Старик рассказывал, а впечатлительные слушатели охали, ахали, хлопали в ладоши и пускали гастрономические слюни…


…Вначале я принял это за термитники, потом за останки термитников. Так бывает после бомбежки: глядишь, вроде дом уцелел, а на деле — один фасад, за которым пустота. Но вскоре я отказался от этой мысли: термитники стоят наособь, а тут красные латеритовые образования идут сплошняком, наподобие изгороди. Лагос уже недалеко, но мы свернули в сторону, проехали городок Ошогбо и оказались на прямой неширокой дороге, вдоль которой по левую руку тянется красное застылое латеритовое пламя. Но вот языки пламени взмыли кверху и, сочетавшись с языками встречного пламени, образовали словно бы арку. Наваждение естественности кончилось, отчетливо видишь печать человека, его воображения и рук. Входим в ворота и под уклон по утоптанной тропке спускаемся к невысокой глиняной огороже. Что там — деревенька, человечье становище? Проникаем за ограду. Под громадными деревьями с корнями наружу стоит приземистое квадратное строение, напоминающее старинные русские торговые ряды: круглые глиняные столбы образуют галерею, крыша плоская, соломенная. Там ни души. У комля высоченной секвойи приютился красный истукан, вокруг изгнивала банановая кожура, плоды манго. Все ясно: божок и приношения верующих, мы в языческой молельне. И тут, как принято говорить, дабы скрыть словесное бессилие, «будто спала завеса с глаз». Почти под каждым деревом обитало какое-нибудь страшновато-уютное божество.
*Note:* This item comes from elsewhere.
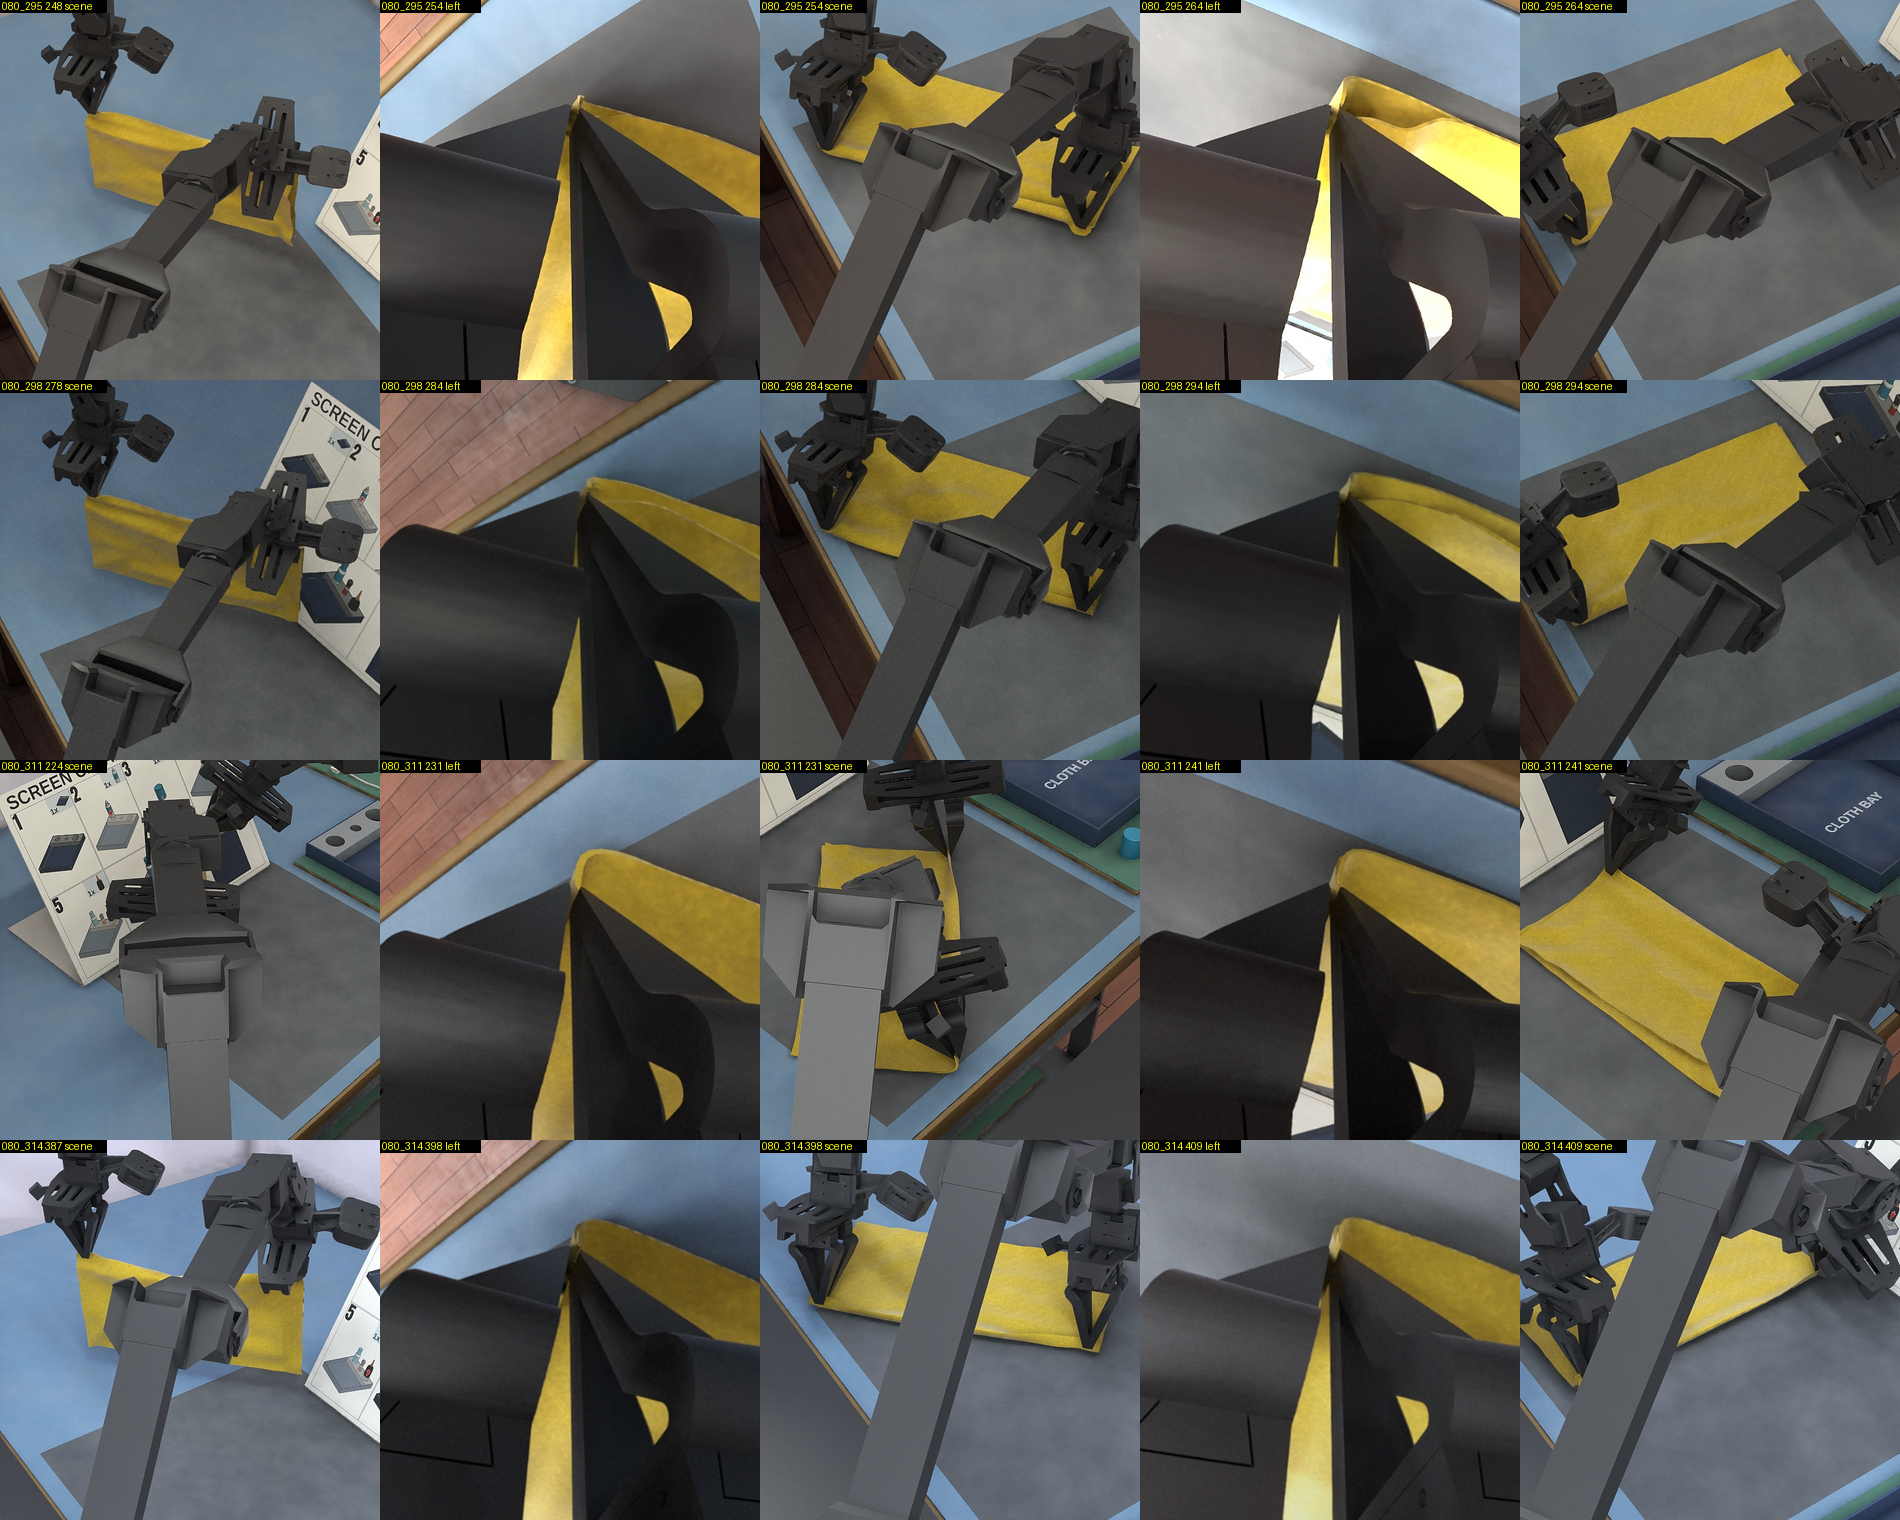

Из дерева, глины, каменистой породы. Вот нечто схожее с человекообразной обезьяной баюкает младенца, — истукан тревожно удивляет сходством с христианским символом: божья мать и младенец Иисус. А вот нечто несусветное, что могло быть порождено лишь очень испуганным сознанием: и гад, и птица, и зверь лесной в одном образе. А у тихой, почти недвижимой реки — деревья купают в ней свои ветви — схоронилась нежить африканских вод, — низ человечий, голова рыбья… Дальше каменистый срез оврага испещрен наскальными рисунками — наивными и страшными. И так тихо здесь, так заброшено! Шорох крови в сосудах рождает какую-то внутреннюю музыку, она становится все отчетливей, слышней, покидает тебя и звучит окрест райским пением птиц. И так нежно, так далеко на душе…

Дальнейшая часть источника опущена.